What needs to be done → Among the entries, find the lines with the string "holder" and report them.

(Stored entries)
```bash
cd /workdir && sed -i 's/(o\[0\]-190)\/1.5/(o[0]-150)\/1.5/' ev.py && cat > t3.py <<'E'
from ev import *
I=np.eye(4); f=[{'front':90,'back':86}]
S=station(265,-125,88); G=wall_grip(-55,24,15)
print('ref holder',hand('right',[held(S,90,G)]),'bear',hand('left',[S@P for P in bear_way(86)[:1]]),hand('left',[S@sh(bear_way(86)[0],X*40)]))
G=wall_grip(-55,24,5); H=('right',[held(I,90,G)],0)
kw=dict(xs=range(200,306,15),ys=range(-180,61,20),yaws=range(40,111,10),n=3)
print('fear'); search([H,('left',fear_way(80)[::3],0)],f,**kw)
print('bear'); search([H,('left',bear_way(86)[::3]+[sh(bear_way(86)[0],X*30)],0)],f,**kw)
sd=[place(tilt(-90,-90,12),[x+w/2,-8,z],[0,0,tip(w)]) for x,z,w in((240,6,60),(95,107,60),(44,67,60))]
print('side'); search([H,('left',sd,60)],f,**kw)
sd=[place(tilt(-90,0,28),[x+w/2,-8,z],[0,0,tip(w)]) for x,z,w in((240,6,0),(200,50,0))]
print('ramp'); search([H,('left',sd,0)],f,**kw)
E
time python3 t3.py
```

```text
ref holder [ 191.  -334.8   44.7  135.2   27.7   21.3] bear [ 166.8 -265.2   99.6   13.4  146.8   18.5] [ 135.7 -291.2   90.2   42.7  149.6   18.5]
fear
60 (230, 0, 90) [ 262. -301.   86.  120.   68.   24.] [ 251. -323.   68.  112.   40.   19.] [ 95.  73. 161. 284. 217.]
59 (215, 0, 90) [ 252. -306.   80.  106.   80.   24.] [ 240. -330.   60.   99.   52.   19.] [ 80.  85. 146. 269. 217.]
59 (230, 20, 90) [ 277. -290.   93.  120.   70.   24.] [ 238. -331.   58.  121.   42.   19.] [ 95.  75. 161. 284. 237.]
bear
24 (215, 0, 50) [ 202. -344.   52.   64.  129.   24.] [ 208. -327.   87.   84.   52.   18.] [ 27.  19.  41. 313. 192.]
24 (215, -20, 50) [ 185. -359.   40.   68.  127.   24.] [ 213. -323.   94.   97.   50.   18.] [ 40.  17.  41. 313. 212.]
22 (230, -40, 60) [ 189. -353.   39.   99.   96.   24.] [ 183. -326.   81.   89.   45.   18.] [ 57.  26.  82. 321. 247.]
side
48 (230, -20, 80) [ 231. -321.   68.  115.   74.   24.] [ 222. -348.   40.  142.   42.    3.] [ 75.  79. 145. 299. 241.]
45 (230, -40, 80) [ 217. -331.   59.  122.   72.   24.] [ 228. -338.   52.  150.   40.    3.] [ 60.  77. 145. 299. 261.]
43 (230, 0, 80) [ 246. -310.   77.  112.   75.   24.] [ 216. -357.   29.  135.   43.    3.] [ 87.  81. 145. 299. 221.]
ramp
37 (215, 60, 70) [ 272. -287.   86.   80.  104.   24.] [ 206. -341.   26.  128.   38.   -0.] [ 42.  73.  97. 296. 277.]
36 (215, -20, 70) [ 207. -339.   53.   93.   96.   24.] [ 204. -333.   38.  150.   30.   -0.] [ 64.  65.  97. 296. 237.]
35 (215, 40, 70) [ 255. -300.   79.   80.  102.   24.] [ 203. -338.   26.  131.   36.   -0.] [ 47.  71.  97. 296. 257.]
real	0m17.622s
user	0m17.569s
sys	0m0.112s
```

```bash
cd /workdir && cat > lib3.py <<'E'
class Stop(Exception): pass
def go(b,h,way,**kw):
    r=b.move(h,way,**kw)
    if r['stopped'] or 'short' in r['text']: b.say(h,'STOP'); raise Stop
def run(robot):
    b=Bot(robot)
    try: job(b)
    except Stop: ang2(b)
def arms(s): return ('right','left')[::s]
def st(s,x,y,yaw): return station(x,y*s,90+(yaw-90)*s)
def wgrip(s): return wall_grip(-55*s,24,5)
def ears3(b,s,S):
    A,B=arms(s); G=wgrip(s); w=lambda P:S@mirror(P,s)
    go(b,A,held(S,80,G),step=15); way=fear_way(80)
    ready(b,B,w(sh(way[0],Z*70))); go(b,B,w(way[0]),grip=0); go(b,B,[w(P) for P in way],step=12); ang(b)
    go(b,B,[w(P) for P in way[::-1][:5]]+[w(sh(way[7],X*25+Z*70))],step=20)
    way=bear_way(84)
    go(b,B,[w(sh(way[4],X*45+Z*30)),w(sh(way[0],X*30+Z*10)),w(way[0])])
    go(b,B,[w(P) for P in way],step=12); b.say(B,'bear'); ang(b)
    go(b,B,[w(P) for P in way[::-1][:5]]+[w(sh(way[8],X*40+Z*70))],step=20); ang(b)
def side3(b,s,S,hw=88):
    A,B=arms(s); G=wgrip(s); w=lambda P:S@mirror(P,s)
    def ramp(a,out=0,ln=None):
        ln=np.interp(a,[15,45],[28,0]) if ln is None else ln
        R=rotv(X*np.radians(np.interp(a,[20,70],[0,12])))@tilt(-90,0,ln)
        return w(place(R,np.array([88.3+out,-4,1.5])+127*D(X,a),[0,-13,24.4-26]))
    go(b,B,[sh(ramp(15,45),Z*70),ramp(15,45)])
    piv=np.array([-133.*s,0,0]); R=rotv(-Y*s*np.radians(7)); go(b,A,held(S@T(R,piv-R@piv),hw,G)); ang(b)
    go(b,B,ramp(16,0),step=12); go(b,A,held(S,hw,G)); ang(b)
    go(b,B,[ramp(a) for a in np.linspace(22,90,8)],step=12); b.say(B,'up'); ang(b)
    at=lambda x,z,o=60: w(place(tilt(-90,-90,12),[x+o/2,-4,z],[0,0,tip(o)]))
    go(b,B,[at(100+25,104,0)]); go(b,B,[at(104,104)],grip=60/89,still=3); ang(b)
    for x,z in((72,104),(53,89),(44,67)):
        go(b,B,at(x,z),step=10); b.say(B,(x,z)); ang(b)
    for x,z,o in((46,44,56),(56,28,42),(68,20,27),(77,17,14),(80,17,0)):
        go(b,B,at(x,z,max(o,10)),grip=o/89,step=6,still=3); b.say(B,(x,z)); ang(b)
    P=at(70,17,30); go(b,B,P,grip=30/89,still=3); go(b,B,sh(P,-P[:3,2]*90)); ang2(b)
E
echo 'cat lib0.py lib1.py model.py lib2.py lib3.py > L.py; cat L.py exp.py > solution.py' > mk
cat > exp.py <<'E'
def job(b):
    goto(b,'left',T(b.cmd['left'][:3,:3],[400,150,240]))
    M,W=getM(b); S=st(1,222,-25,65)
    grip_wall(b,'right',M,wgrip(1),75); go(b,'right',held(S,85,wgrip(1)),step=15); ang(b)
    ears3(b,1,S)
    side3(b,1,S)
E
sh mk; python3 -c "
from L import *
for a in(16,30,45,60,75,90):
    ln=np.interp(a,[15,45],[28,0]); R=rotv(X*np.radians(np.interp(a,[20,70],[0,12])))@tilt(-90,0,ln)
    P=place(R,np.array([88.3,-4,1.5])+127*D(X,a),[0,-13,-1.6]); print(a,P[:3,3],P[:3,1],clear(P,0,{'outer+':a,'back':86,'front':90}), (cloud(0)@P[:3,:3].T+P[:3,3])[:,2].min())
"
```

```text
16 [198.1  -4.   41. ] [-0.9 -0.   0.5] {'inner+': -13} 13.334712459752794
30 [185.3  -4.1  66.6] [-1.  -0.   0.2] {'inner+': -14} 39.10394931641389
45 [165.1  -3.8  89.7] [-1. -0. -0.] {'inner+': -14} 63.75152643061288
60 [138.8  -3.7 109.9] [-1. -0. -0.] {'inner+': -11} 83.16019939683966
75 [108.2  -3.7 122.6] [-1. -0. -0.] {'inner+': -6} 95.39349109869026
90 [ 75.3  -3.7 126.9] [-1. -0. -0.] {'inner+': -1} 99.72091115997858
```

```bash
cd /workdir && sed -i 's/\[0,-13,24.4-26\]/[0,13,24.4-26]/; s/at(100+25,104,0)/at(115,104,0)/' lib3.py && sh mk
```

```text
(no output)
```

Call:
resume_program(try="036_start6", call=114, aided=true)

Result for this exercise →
print('ref holder',hand('right',[held(S,90,G)]),'bear',hand('left',[S@P for P in bear_way(86)[:1]]),hand('left',[S@sh(bear_way(86)[0],X*40)]))
ref holder [ 191.  -334.8   44.7  135.2   27.7   21.3] bear [ 166.8 -265.2   99.6   13.4  146.8   18.5] [ 135.7 -291.2   90.2   42.7  149.6   18.5]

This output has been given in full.